The Mutual Credit Approach

@nbaxter.design offered a proactive strategy that serves both parties well:

“ALWAYS credit the architect and monitor their posts to ensure they do the same. If they don’t, comment as the designer, say they were a joy to work with, and point out how well the kitchen you designed looks in the space they created for it.”

That’s a graceful move. A comment that acknowledges the collaboration, affirms the relationship, and claims your contribution in one sentence, without any confrontation, is often more effective than a private dispute. It also sets a norm. Designers who are generous with credit tend to receive the same generosity. The Crediting Previous Designer: A Delicate Balance post at IDC covers the related question of how to handle credit when you’re following another designer’s work.

Choosing Partners Carefully Going Forward

The territorial architect problem isn’t just a conflict to resolve; it’s a signal worth paying attention to when evaluating future collaboration opportunities.

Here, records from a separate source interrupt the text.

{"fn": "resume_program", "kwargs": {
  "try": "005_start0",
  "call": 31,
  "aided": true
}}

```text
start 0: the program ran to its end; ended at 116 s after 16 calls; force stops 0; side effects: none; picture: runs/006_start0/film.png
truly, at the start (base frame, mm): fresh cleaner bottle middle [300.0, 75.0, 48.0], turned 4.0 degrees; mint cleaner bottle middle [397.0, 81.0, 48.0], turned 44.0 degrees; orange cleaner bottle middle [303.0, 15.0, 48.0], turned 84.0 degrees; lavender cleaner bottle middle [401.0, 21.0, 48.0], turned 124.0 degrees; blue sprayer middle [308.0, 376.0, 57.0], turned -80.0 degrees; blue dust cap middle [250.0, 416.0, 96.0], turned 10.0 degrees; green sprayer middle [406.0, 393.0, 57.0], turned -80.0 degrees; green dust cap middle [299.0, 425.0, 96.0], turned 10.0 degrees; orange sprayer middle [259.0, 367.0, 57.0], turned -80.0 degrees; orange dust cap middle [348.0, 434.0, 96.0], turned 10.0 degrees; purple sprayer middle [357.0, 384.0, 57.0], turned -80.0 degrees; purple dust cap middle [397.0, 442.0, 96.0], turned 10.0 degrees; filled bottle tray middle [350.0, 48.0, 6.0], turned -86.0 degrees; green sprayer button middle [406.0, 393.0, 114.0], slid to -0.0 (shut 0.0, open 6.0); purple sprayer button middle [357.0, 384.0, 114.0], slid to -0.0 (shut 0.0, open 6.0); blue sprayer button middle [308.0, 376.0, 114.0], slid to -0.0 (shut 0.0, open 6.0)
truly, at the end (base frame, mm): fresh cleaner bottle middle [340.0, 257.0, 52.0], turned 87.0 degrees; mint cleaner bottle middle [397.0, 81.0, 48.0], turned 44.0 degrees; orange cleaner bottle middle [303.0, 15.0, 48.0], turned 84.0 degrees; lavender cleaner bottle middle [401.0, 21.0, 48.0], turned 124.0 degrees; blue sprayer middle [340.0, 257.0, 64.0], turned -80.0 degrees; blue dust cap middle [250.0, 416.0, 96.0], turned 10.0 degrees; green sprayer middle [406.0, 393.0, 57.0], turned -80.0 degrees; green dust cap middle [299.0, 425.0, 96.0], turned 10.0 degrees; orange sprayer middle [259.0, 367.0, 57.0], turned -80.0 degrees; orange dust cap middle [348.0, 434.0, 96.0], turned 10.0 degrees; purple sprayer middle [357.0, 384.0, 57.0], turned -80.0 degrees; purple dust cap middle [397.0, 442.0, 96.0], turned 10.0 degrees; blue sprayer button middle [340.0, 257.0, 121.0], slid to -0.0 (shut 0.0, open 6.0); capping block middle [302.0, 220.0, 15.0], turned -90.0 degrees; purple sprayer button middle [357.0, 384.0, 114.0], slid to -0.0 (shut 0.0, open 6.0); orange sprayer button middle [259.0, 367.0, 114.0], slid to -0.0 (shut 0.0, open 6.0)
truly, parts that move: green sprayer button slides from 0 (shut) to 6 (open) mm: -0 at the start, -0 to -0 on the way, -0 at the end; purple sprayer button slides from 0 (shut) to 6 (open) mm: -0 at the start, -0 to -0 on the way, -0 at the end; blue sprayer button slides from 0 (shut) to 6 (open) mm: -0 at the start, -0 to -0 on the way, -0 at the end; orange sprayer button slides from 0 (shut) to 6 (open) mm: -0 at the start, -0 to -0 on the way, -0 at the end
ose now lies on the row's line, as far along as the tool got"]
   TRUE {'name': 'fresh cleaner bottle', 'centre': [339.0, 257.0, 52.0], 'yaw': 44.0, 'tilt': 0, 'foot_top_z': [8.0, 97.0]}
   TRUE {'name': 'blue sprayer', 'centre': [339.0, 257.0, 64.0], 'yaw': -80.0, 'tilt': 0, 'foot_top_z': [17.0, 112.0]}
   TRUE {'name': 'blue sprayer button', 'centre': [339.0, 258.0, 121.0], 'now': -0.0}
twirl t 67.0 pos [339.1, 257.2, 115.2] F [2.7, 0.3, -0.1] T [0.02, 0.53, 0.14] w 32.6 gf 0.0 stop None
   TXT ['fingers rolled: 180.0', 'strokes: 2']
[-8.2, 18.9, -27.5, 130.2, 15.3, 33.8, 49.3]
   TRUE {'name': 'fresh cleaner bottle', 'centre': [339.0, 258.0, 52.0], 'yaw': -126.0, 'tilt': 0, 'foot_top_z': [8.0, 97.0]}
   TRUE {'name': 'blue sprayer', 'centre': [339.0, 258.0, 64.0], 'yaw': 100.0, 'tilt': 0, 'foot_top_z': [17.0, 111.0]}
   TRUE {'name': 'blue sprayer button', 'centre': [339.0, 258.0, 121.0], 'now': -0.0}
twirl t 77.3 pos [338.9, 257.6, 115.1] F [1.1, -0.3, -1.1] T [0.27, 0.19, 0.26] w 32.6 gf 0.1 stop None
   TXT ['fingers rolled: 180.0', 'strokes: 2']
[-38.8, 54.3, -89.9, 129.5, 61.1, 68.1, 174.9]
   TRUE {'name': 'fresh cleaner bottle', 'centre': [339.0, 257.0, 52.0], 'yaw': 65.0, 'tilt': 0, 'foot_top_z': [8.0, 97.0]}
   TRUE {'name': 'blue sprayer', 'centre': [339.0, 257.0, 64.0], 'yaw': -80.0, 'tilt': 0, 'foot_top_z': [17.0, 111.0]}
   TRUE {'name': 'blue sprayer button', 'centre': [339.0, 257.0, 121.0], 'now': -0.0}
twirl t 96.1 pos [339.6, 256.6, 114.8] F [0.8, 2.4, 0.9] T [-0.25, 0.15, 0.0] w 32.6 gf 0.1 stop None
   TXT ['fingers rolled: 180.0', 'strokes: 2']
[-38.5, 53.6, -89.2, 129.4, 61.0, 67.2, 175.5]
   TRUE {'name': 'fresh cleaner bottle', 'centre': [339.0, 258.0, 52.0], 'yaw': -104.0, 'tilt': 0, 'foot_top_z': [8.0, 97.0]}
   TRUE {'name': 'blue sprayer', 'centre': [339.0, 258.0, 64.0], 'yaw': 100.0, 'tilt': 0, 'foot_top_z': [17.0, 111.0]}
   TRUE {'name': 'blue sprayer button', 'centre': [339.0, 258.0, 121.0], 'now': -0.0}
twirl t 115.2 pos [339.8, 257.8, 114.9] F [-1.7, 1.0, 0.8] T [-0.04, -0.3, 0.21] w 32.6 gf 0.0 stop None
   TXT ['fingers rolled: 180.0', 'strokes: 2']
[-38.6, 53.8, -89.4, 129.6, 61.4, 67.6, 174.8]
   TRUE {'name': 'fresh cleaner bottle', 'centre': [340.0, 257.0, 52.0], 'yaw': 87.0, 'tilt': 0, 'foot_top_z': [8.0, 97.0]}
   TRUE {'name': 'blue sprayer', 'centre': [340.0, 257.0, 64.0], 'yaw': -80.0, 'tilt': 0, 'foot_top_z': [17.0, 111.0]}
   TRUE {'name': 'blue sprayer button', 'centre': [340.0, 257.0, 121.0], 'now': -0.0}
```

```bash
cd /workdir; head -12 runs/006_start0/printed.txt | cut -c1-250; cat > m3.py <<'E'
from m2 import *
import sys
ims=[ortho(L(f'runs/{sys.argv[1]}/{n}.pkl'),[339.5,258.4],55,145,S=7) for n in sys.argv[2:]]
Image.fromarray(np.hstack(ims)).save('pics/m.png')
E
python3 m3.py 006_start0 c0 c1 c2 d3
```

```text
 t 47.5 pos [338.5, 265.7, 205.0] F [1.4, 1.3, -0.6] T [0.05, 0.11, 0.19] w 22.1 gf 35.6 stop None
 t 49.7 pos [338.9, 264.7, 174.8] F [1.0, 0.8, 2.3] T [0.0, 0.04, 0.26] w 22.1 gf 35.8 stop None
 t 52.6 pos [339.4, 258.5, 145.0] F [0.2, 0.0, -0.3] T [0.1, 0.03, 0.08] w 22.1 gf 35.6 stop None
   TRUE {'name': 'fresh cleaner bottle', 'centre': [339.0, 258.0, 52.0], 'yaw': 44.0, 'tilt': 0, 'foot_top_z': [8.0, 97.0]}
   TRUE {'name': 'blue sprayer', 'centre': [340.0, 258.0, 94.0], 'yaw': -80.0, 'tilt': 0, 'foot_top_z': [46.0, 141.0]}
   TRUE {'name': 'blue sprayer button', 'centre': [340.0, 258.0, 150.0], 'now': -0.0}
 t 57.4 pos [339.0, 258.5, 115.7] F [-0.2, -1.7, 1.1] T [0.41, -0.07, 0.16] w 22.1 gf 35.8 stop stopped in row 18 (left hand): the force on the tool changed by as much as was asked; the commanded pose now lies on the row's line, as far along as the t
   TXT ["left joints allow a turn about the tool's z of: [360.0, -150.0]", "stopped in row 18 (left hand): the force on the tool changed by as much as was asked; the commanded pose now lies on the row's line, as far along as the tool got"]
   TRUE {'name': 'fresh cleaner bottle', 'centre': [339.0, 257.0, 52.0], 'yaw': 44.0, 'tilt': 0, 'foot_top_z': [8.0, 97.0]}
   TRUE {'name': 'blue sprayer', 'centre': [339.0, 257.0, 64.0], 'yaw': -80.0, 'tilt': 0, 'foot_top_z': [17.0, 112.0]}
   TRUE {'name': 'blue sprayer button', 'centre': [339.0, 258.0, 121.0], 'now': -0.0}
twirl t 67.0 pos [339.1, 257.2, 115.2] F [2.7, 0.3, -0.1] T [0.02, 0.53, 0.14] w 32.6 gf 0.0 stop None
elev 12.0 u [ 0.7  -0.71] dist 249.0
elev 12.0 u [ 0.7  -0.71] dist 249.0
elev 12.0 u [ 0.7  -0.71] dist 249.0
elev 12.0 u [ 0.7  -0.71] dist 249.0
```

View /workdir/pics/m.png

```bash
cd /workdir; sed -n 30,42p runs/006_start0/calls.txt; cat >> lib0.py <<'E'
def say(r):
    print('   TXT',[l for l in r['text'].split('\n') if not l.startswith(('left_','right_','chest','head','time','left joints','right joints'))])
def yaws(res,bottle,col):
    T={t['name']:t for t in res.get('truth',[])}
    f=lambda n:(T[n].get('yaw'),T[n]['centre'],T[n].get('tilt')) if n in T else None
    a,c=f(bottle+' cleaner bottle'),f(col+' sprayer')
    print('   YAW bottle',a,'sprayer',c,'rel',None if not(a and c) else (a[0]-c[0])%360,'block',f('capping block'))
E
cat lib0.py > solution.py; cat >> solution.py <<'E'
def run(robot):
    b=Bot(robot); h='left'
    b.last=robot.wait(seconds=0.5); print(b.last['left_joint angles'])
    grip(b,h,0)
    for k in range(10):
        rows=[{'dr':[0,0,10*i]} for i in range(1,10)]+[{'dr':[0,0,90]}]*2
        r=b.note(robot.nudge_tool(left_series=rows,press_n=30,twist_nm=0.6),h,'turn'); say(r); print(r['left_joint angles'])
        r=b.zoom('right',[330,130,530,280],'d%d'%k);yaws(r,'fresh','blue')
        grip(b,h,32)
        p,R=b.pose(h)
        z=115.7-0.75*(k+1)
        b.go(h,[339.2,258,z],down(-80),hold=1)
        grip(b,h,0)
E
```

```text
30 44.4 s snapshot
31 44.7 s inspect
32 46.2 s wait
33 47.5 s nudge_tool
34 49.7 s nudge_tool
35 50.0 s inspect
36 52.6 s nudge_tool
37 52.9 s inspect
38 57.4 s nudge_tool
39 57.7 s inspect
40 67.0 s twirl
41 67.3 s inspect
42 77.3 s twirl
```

The question “Is this a good design partner?” is worth asking before you’re three months into a project and deep in a credit dispute. Architects who treat interior designers as subcontractors executing their vision rather than independent professionals contributing distinct expertise are in a different working relationship than architects who want a genuinely collaborative team.

The Architects With In-House Designers post at IDC explores another dimension of this dynamic, when architects absorb interior design work into their own firms rather than referring it out, which is a useful context for understanding how different architectural firms position themselves relative to interior design.

What Goes in the Contract Next Time

If you’re doing collaborative work with architects, builders, or other design professionals, your contract or project agreement should address a few things you may not have thought to include before: a description of the scope that clearly delineates what you’re responsible for versus what other parties are handling, mutual credit language, and photo and publication rights with clarity about who can publish what and whether there are embargo periods before public posting.

Most collaborative projects never need these provisions, but having the conversation early sets a shared understanding that prevents the post-launch surprise.